• By Martina Lutz Schneider | May 28, 2007


We are talking in the kitchen. They are drinking a glass of wine; I am drinking water in a wine glass, still wanting to be part of it in this way. Drink than do not drive! I am driving so I will not drink, wanting to get my kids home safely and me of course as well.

We talk about this and that. Laughter, jokes -just hanging out. I am sitting across from these friends explaining that I am changing the focus of my massage business to that of "working with old people." I must say, I was not prepared for their response. "UH, I could not do that!" There seems to be a slight expression of disgust on their faces and definitely in their tone of voice. They look at me with a hint of bewilderment sending out the unspoken question "Why would you want to do that." I go on talking about how it will be easier on my hands and how they are more likely to schedule day time appointments when my kids are in school and that there seems to be a great demand since I had six responses from my first advertisement in the paper. I keep inside what I really wonder about, not quite sure how to express my bewilderment to their response. I find myself stepping back inside analyzing what just happened.

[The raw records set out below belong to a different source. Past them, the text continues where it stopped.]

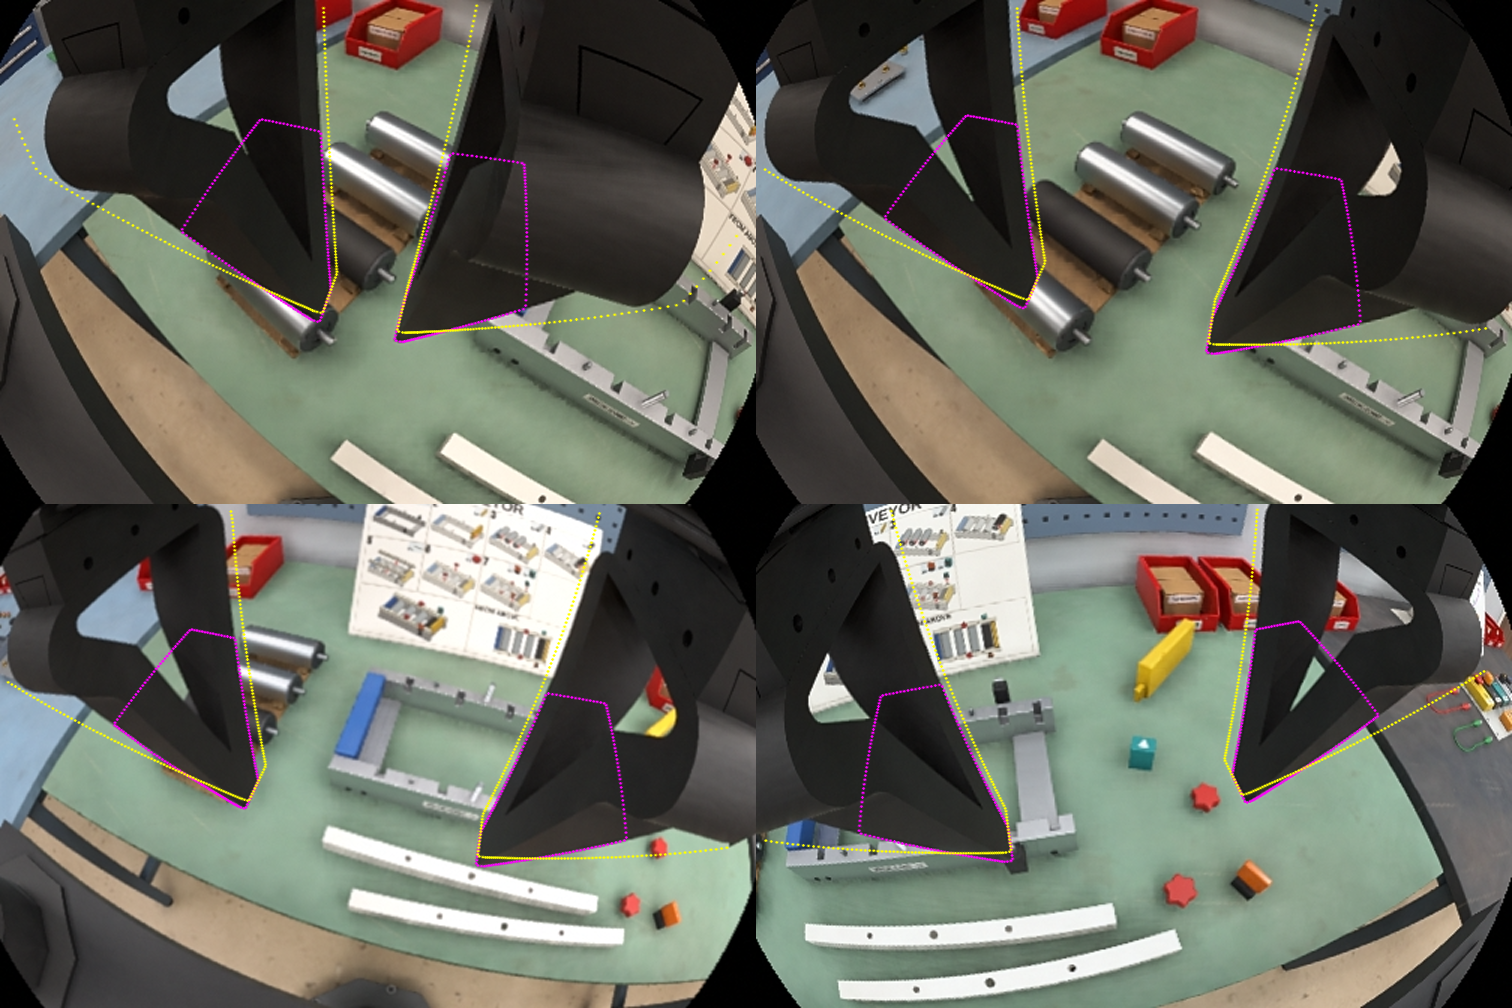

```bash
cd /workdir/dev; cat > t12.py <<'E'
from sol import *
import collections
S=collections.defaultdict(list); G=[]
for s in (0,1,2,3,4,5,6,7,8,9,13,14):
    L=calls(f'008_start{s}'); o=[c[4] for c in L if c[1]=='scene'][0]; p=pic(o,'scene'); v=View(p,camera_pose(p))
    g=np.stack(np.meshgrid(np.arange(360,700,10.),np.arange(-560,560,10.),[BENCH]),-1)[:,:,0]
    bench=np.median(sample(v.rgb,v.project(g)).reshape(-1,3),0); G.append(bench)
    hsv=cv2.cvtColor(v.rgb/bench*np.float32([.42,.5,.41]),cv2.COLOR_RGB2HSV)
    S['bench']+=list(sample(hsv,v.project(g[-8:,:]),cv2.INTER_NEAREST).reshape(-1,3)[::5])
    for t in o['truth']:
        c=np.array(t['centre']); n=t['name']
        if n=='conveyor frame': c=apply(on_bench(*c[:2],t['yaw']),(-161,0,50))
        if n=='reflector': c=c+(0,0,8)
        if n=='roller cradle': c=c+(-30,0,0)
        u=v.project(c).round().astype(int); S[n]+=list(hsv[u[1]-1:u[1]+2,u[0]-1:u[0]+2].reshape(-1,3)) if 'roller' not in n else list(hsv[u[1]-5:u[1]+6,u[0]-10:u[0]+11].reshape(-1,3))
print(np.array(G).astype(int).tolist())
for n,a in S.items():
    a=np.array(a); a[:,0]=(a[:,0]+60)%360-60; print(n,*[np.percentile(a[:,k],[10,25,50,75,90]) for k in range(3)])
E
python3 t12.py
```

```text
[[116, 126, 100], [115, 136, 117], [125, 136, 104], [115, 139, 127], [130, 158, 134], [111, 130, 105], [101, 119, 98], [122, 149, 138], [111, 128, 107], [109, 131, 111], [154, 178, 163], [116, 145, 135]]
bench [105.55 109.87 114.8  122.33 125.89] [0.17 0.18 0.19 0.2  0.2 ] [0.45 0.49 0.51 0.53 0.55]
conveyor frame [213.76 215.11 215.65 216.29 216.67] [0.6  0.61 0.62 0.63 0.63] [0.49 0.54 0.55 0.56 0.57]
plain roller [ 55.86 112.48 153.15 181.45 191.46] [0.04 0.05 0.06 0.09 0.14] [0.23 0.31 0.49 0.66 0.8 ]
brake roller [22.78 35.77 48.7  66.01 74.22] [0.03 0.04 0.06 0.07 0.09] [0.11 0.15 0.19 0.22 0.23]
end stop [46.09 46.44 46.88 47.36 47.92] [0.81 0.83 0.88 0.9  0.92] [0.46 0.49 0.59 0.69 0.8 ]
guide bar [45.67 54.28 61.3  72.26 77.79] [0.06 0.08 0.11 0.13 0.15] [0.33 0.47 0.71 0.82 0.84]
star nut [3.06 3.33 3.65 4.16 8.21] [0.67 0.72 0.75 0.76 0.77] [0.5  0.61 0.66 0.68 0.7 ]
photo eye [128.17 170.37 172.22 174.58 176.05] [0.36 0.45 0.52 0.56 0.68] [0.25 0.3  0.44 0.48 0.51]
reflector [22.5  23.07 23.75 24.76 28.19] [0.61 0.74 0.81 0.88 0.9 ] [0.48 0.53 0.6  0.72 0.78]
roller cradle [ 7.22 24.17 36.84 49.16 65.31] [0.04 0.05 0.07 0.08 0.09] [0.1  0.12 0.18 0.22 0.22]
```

Of course, the attitude of our society to shuffle off old people into retirement homes and assisted facilities has to reflect somewhere in my generation. Watching the slow decline of our bodies is indeed not a pretty sight and I can see how the fact that eventually it will take ten minutes to put on one sock does not have any room in our fast-paced society.

And yes I do remember the old bodies I have touched, not pretty, no, not pretty at all. The dying bodies of course are worse and yes, there is a lot that happens to the dying body that can evoke disgust. No doubt getting old and dying is not a pretty sight, if you do not know how to move beyond the initial and obvious impressions. If you just look at the old feet with the discolored toe nails, the cracked skin, unclipped because the old body just does not bend that far any longer, one does want to turn away and go on with life. If you just see the old body of not much use any longer not moving, not offering much in the realm of entertainment and excitement one does want to turn away and find something more stimulating. Who wants to be reminded of this slow decline - Who wants to be reminded that there will be an end to our lives the way we know them.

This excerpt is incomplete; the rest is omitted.